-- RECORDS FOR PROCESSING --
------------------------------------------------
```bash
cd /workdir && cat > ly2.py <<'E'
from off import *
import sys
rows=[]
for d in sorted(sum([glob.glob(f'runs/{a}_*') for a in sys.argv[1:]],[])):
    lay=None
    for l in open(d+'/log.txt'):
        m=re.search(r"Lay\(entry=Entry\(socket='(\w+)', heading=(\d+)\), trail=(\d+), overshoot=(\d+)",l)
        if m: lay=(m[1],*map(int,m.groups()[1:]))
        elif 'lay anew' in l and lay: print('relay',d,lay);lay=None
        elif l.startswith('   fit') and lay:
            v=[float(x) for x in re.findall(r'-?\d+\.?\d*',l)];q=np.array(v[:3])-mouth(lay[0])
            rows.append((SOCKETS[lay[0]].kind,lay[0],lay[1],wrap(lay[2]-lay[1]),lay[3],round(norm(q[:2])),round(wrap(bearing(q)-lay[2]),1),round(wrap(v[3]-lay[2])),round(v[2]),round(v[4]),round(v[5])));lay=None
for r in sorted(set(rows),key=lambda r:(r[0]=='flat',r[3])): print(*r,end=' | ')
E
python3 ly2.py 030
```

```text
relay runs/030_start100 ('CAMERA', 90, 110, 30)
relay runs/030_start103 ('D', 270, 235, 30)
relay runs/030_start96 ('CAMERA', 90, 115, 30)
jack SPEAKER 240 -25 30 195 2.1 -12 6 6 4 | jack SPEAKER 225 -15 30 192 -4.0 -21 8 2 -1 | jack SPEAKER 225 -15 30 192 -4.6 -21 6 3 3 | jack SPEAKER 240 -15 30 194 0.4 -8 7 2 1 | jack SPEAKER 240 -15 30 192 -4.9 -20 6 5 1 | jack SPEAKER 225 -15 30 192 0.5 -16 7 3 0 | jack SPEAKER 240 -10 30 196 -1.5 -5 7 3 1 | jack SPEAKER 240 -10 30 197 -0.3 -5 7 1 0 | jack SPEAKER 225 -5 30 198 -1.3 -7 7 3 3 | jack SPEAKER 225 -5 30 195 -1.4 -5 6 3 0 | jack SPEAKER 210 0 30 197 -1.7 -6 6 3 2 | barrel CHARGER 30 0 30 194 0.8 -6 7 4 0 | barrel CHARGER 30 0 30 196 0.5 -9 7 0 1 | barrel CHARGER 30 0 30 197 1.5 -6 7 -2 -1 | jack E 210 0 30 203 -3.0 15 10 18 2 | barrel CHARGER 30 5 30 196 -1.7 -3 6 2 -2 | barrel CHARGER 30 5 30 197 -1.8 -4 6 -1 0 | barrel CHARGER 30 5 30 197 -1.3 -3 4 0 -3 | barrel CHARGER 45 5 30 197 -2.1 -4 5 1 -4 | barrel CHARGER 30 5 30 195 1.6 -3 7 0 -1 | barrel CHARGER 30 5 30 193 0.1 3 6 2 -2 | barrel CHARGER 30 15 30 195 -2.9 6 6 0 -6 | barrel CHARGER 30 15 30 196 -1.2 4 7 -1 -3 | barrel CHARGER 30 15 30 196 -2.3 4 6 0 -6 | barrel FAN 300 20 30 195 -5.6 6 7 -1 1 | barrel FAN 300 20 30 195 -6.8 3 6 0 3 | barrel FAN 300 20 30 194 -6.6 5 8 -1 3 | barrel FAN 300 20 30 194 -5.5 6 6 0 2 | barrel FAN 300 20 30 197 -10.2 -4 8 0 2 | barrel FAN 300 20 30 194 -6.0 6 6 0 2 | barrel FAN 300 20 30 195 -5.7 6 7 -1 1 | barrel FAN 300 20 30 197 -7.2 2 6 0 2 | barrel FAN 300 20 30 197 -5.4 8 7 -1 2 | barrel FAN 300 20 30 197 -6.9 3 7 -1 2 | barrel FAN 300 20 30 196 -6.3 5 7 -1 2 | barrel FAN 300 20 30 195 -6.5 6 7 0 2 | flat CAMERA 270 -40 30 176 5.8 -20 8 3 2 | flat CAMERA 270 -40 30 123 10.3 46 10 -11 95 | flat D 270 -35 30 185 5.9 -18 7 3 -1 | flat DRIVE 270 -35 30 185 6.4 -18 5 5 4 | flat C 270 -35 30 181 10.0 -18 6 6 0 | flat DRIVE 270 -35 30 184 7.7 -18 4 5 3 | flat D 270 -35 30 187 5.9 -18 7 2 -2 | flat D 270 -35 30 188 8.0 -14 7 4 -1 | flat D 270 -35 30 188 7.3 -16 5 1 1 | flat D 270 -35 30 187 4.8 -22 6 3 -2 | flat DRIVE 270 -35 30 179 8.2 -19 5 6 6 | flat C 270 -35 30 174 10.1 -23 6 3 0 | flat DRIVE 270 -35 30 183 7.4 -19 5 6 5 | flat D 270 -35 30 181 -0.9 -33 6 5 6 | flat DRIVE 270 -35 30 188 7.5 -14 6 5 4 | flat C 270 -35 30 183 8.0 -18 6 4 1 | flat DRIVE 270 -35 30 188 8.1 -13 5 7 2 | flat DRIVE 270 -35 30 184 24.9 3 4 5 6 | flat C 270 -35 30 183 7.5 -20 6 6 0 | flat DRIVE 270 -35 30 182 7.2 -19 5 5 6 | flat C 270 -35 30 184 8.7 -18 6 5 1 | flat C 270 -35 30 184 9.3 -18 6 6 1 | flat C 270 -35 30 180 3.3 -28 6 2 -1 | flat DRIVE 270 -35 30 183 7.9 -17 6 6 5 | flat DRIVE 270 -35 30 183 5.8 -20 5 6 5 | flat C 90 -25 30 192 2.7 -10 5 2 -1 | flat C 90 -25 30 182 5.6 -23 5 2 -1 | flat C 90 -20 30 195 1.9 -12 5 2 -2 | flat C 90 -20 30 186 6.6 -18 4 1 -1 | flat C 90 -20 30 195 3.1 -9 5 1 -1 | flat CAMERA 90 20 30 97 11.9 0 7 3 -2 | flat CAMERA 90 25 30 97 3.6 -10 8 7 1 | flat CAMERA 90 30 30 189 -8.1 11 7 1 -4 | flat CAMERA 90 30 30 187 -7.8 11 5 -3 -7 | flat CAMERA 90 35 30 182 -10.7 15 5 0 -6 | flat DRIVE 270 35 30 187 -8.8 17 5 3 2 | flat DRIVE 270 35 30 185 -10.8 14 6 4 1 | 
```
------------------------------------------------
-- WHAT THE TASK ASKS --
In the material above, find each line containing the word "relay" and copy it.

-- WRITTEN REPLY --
        elif 'lay anew' in l and lay: print('relay',d,lay);lay=None
relay runs/030_start100 ('CAMERA', 90, 110, 30)
relay runs/030_start103 ('D', 270, 235, 30)
relay runs/030_start96 ('CAMERA', 90, 115, 30)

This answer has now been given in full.